Sergio Moro, um dos mais populares nomes da equipe do presidente Jair Bolsonaro, não faz mais parte do governo. O ministro da Justiça e Segurança Pública deixou o cargo nesta sexta-feira (24) após a exoneração do diretor-geral da Polícia Federal (PF), Maurício Valeixo.

Em um pronunciamento de 38 minutos, Moro afirmou que pesou para sua decisão o fato de o governo federal ter decidido exonerar o diretor-geral da Polícia Federal (PF), Maurício Valeixo. O decreto de exoneração foi publicado hoje (24), no Diário Oficial da União. É assinado eletronicamente pelo presidente Jair Bolsonaro e por Moro, e informa que o próprio Valeixo pediu para deixar o comando da corporação.

"No final de 2018, recebi um convite do presidente eleito, Jair Bolsonaro, e isso eu já falei publicamente diversas vezes.
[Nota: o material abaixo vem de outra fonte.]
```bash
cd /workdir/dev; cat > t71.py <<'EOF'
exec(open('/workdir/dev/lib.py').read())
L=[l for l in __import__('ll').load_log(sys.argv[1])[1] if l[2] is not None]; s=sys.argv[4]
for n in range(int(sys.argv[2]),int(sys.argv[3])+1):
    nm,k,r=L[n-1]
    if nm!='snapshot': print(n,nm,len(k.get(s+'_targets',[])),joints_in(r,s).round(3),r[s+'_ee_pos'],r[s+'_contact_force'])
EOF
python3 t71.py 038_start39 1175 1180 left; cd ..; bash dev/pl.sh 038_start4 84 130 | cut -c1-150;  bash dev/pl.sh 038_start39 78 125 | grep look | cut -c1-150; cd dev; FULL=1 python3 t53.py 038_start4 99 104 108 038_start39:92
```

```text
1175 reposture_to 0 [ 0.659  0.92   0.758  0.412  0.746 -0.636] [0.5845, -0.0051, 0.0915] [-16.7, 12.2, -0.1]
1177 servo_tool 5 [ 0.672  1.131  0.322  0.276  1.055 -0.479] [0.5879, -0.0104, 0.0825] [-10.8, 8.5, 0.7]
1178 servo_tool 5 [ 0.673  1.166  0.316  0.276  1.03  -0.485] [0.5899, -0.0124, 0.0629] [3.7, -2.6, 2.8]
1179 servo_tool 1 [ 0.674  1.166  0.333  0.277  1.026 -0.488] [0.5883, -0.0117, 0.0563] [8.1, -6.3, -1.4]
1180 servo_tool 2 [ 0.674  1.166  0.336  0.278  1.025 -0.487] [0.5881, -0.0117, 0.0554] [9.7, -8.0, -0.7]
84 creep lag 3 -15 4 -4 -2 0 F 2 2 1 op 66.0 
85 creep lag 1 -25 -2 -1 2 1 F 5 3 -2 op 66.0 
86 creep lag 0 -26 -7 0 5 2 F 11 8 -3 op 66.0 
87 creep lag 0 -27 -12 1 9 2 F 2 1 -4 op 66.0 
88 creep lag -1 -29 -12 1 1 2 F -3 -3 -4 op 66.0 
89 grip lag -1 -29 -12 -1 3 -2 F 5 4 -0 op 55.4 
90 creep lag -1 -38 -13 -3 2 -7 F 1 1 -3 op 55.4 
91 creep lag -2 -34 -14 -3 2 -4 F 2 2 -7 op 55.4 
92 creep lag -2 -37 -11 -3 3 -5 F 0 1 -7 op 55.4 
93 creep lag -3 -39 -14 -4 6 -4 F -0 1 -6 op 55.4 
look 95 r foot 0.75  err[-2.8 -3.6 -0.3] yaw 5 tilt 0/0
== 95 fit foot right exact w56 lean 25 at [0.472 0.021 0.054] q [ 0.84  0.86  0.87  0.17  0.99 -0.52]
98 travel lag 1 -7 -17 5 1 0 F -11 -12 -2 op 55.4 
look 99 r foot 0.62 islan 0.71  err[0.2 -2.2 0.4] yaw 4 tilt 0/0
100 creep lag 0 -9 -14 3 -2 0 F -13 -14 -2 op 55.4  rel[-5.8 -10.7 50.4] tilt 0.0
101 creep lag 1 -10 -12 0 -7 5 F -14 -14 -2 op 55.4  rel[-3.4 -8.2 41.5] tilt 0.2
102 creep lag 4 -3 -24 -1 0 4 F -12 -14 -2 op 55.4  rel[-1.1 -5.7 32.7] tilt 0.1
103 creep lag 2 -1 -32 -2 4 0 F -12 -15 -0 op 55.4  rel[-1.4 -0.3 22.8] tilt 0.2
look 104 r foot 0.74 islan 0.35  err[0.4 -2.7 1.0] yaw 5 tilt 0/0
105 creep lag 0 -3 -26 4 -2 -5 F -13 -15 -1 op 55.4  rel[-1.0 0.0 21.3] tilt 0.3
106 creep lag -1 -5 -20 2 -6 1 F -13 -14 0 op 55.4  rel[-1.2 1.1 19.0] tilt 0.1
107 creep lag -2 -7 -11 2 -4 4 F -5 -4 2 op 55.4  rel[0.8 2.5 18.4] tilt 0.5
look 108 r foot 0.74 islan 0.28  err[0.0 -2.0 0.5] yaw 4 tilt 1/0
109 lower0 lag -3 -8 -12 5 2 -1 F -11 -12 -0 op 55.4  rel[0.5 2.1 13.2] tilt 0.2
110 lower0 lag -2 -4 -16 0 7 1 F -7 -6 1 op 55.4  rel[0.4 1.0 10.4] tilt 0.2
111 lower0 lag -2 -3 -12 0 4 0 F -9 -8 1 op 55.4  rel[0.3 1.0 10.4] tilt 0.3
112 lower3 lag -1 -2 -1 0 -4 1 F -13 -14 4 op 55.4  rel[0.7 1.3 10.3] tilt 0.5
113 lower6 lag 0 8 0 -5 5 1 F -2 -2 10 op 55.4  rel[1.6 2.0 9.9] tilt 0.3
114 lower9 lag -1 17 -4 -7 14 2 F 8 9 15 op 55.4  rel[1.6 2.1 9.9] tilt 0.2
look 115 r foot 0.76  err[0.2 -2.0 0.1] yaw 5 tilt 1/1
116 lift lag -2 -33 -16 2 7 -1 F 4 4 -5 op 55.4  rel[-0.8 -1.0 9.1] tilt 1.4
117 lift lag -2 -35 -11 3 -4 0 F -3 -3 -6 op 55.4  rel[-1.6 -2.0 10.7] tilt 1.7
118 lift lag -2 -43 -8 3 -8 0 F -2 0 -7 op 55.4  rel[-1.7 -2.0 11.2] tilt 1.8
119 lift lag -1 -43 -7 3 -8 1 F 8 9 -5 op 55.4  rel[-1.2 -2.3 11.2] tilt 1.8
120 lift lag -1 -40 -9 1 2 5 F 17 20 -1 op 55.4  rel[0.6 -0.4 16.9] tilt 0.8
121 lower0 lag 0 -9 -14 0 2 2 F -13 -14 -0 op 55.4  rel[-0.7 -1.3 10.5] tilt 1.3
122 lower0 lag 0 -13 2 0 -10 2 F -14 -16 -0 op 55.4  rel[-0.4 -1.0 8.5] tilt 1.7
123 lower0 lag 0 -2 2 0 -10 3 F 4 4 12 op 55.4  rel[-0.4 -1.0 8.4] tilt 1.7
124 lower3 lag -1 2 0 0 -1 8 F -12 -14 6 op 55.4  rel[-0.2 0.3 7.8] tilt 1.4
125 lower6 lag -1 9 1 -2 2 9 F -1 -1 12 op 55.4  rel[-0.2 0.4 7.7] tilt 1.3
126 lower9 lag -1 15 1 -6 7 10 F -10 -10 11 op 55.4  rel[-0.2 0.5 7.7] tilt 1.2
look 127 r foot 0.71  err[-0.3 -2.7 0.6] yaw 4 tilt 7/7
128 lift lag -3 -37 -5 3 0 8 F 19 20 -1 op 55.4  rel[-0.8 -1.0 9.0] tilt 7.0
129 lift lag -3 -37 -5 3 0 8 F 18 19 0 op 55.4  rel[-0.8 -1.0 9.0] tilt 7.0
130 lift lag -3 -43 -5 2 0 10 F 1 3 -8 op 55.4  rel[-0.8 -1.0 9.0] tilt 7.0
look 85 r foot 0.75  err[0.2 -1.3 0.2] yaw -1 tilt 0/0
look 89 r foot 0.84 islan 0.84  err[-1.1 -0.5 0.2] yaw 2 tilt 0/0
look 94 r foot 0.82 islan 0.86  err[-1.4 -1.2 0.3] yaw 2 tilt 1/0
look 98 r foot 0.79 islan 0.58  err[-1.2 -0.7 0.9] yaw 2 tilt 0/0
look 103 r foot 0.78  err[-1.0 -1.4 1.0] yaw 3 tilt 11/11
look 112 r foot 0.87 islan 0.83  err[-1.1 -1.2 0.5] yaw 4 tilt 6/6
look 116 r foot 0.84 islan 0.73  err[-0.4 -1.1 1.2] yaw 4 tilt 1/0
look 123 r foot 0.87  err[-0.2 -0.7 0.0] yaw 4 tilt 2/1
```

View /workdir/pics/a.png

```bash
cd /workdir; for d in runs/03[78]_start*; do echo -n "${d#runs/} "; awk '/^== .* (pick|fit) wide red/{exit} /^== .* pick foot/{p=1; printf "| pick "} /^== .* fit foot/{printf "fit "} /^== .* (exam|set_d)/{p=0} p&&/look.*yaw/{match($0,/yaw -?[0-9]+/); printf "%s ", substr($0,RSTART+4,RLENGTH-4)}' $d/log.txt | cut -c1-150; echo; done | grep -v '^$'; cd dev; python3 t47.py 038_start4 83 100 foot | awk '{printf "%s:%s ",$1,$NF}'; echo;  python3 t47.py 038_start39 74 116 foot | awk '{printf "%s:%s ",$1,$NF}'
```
É fácil repetir essa história porque é uma historia verdadeira. E fui convidado para ser ministro. O que foi conversado com o presidente é que nós tínhamos um compromisso contra a corrupção, o crime organizado. Foi me prometido carta branca para nomear todos os assessores, inclusive nestes órgãos, Polícia Rodoviária Federal e e a própria Polícia Federal", disse Moro.

O agora ex-ministro disse ainda que a forma que foi concebida a demissão de Valeixo foi determinante. “Disse ao presidente que não havia problema em trocar o comando da PF. Mas, para isso, era necessário uma causa, um motivo concreto”, disse Moro, que ainda acrescentou: “não é a questão do nome. Há outros bons nomes. O problema da troca era uma violação da promessa. Em segundo lugar, não havia causa para a troca. E haveria interferência política na Polícia Federal”, disse Moro.

Segundo ele, o presidente teria dito que queria uma pessoa da confiança no cargo, alguém que pudesse telefonar e obter informações. "E esse não é o papel da Polícia Federal. As investigações têm que ser preservadas”, afirmou Sergio Moro. “O grande problema não é quem entra, mas por que entra. Busquei uma solução alternativa para tentar evitar uma crise política durante a pandemia. Mas entendi que não podia deixar de lado meu compromisso com o estado de direito”, disse.

O ex-ministro ainda disse que a exoneração é um sinal de que "o presidente não me quer no cargo”. Ele ainda falou sobre seu futuro após deixar o governo. “Abandonei a magistratura. É um caminho sem volta. Agora vou descansar um pouco. Depois vou procurar um emprego. Não enriqueci, nem como magistrado nem como ministro”.

Moro lamentou a necessidade de fazer tal pronunciamento durante pandemia. “Queria ao máximo evitar que isso acontecesse; mas aconteceu. Não foi por minha opção”, afirmou.  Em sua fala, ele relembrou a carreira e ressaltou a importância da Operação Lava Jato. “Antes de assumir o cargo, fui juiz federal por 23 anos, tive diversos casos criminais relevantes e desde 2014 tivemos em particular a Lava Jato. Que mudou o patamar de combate à corrupção no país. Aquela grande corrupção, que em geral era impune, esse cenário foi modificado”.

Troca na PF

Na Polícia Federal, a expectativa é de que Bolsonaro nomeie o diretor-geral da Agência Brasileira de Inteligência (Abin), Alexandre Ramagem, como chefe da PF.

Repercussão

Na quinta-feira (23), tão logo surgiram as primeiras informações de que Bolsonaro cogitava substituir Valeixo, entidades de policiais federais se manifestaram. Em nota conjunta, a Associação Nacional dos Delegados de Polícia Federal (ADPF) e a Federação Nacional dos Delegados de Polícia Federal (Fenadepol) afirmaram que as recorrentes trocas no comando da corporação afetam sua estabilidade e credibilidade.

“O problema não reside nos nomes de quem está na direção ou de quem vai ocupá-la. Mas sim, na absoluta falta de previsibilidade na gestão e institucionalidade das trocas no comando”, afirmam as entidades. “Nos últimos três anos, a Polícia Federal teve três Diretores Gerais diferentes. A cada troca ou menção à substituição, uma crise institucional se instala, com reflexos em toda a sociedade que confia e aprova o trabalho de combate ao crime organizado e à corrupção.”

Já após a confirmação da exoneração de Valeixo, a Associação Nacional dos Peritos Criminais Federais (APCF) manifestou-se “surpresa” e “preocupada”. “É preocupante que o Executivo lance mão de sua prerrogativa de trocar o comando da PF sem apresentar motivos claros para isso. Trata-se de um episódio que gera perigoso precedente e cria instabilidade para a atividade do órgão. A Polícia Federal é uma instituição de Estado e deve seguir, com autonomia e rigor científico, em sua missão de combater o crime doa a quem doer.”